Winnie l'Ourson et la clef des champs
Quand on prend la peine d'y réfléchir longtemps après coup, Kingdom Hearts est un jeu très mélancolique. Pas dans la manière dont il se joue, c'est une histoire bourrin qui n'a rien trouvé de mieux que de gommer toutes les trouvailles de game design de son grand frère et de les troquer contre des lignes droites. Une histoire confuse, une révélation pour le personnage principal dont nous, joueurs, connaissions la teneur depuis des dizaines d'heures, un final en grand nawak avec un plan zoophile entre Donald et Sora, une intrigue partiellement incompréhensible si on est pas passé par le Chain of Memories sur GBA dont le portage PS2 est resté inédit en Europe, des personnages et une organisation de poseurs et de gamins en pleine crise d'adolescence complètement abscons ... Et je parle même pas des fusions jubilatoires qui sont impossibles à utiliser pendant les seules moments où elles seraient pratiques, moments qui se règlent d'ailleurs à grands coups de QTE incontrôlables d'une facilité frustrante. Cela dit, les passage en vaisseau ont été grandement améliorées et se sont transformées en rail shooter plaisant et rythmé pour le néophyte en la matière que je suis.

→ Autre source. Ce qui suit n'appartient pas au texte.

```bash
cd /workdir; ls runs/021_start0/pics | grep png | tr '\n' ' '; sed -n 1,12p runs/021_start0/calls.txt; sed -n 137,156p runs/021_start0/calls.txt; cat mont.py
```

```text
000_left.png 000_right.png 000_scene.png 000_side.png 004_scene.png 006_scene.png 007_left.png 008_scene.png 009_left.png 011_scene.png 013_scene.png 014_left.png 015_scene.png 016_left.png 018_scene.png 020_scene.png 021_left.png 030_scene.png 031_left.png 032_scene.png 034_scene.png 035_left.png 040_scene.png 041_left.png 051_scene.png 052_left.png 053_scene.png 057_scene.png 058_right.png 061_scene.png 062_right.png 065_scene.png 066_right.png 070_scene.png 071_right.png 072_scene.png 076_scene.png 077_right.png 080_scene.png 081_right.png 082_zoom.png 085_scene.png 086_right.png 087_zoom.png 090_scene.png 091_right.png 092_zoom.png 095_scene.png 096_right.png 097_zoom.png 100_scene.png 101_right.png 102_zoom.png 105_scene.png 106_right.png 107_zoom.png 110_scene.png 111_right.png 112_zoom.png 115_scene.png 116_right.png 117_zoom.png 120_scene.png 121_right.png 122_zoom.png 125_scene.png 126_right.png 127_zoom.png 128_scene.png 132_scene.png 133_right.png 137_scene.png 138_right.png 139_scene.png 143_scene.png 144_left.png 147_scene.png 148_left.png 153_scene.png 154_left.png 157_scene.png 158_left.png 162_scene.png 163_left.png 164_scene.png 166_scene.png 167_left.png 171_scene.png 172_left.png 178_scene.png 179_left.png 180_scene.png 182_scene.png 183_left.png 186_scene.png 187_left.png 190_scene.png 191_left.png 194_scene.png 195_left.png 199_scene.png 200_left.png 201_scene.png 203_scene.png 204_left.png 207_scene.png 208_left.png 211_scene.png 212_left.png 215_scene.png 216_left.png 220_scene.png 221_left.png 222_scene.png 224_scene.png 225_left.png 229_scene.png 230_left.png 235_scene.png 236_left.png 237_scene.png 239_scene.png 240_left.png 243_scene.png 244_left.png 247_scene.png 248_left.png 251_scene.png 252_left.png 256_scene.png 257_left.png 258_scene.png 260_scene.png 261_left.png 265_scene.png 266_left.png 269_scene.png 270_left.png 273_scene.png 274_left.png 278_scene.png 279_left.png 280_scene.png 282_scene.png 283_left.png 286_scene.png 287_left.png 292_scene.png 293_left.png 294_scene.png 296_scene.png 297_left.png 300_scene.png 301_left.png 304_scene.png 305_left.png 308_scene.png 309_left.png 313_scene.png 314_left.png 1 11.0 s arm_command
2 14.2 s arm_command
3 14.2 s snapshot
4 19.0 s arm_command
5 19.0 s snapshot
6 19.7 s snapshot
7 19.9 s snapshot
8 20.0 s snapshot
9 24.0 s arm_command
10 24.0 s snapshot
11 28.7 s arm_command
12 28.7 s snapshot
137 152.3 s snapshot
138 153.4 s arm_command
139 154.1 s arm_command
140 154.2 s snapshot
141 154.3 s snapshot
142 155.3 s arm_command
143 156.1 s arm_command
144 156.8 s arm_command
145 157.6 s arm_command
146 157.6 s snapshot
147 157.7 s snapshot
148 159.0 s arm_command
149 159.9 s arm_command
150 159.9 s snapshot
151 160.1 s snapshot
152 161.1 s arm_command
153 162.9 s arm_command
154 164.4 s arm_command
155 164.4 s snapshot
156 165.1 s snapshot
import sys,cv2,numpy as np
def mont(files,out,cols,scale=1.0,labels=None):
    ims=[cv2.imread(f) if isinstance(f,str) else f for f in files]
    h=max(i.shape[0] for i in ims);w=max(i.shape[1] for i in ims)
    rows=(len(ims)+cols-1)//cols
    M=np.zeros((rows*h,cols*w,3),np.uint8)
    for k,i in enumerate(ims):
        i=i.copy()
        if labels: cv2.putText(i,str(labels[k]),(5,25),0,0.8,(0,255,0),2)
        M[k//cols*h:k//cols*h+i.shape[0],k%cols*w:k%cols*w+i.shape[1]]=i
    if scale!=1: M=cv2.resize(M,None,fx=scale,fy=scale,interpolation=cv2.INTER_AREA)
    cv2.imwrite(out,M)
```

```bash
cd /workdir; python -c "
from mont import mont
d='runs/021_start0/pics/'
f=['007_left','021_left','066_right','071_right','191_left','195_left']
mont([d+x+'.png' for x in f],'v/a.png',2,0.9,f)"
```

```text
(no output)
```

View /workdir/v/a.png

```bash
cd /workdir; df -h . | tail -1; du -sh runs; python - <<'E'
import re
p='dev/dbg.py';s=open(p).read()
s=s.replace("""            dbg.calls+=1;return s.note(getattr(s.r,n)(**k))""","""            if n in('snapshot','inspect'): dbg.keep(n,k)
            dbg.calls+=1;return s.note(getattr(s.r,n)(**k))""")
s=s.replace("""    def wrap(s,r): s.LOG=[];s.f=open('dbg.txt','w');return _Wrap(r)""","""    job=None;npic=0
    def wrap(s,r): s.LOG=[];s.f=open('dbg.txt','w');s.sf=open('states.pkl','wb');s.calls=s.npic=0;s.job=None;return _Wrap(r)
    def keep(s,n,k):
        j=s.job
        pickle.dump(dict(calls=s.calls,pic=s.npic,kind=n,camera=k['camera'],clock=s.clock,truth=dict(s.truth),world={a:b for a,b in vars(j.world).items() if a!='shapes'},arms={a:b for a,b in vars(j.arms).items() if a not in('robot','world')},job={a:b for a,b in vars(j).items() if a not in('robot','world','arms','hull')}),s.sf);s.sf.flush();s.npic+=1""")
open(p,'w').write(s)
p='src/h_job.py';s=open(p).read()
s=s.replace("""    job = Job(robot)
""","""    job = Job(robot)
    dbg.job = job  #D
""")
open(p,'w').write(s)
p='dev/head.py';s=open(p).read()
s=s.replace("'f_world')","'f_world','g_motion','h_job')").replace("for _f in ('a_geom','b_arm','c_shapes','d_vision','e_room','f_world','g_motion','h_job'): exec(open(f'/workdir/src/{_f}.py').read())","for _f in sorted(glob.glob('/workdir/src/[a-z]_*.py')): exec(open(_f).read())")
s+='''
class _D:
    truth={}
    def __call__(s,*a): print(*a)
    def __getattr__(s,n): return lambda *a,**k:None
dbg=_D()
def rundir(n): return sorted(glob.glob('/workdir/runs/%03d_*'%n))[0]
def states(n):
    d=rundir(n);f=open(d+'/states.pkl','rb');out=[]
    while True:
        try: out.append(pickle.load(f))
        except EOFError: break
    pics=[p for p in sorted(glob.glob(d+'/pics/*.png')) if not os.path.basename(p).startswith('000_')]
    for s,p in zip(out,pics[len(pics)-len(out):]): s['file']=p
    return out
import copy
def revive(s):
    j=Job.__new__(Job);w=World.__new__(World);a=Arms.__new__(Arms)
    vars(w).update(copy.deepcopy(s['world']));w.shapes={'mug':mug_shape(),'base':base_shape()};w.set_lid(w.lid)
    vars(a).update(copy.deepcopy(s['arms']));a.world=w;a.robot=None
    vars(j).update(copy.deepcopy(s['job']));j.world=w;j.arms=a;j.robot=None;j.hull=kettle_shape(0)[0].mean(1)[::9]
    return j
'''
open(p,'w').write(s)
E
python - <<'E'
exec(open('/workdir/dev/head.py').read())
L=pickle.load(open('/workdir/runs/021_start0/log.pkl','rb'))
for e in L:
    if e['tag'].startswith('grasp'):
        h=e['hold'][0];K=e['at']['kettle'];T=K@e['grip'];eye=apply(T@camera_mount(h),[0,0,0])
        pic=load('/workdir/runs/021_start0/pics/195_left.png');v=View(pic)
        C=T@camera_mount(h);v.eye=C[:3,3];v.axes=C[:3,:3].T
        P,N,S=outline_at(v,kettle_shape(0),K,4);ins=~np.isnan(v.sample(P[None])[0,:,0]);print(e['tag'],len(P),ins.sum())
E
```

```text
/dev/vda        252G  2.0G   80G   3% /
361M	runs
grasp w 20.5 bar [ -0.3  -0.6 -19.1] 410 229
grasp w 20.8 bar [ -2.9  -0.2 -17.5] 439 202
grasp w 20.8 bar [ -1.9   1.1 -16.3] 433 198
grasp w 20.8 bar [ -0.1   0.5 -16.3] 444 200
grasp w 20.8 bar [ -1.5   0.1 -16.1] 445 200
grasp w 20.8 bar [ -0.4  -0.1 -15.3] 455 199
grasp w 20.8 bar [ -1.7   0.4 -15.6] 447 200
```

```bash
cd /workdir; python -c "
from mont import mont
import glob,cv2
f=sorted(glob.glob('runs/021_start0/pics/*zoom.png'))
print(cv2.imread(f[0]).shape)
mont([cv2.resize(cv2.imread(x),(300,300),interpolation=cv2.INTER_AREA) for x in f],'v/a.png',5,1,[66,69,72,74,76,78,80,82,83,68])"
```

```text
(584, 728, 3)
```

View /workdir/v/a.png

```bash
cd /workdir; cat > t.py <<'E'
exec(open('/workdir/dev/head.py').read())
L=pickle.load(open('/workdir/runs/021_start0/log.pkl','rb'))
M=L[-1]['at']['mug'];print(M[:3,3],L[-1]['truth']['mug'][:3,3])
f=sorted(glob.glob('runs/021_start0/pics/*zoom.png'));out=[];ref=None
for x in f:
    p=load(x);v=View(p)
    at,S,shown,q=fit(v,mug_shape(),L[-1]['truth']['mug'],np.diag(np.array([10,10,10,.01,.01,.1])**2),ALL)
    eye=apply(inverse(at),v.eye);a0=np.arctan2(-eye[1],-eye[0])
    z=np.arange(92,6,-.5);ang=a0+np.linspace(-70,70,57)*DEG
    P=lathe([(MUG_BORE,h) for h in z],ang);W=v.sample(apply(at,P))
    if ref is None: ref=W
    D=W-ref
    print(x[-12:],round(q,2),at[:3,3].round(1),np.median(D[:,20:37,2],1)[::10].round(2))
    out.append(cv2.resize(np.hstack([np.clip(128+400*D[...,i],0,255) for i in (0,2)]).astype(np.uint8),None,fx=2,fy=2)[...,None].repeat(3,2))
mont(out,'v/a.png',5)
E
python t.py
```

Bref. Même si ce n'est pas par là que Kingdom Hearts II brille, il se laisse jouer avidement, pour peu qu'on accroche à l'univers ; il est empli de bons moments, certains sont excellents, son histoire prend réellement de l'ampleur et se détache au fur et à mesure du fan service Disney + Square.
Mais avec le temps, en y repensant par petites couches, KH2 est un jeu sur les amis d'enfance à demi oubliés. Lorsqu'on se détache des niveaux de lecture imposés (Square oblige), c'est ce que j'ai retiré de ce jeu. En particulier du prologue, et du traitement qui est fait de Winnie l'Ourson. C'est un jeu qui nous parle de notre enfance, aux gens de ma génération qui avons connu tous ces Disney quand on était gamins.
Je ne dis pas ça parce que les univers renvoient à notre enfance, mais parce qu'à travers quelques custscenes précises (notamment les « souvenirs » brouillés de Roxas, et la scénette où Kairi essaie de se souvenir de Sora sans vraiment y parvenir), c'est le discours qu'il tient, si noyé qu'il soit dans l'histoire. Longtemps après avoir terminé ce jeu, ce sont ces scènes qui restent gravées dans ma mémoire. Au jeune adulte que je suis, elles parlent d'enfance évanouie, de souvenirs condamnés à disparaître peu à peu dans le néant.
A moi, sans qu'il n'y aie aucun rapport formel avec ce jeu (y compris d'époque, j'ai joué à KH2 près de 15 ans après avoir quitté ce décors), ça me rappelle une piste cyclable près d'un aéroport, des bains chauds le dimanche soir et un peignoir sur la moquette d'une chambre d'enfant. Un jardin de quartier résidentiel les dimanches après midi gorgés de soleil où je préférai jouer avec mes legos et me gorger de livres. KH2 me rappelle tout ça avec une netteté surnaturelle que rien jusqu'ici n'avait pu susciter. Donc je crois qu'il parle avant tout non pas à l'enfant qui sommeille en nous, mais à notre enfance révolue.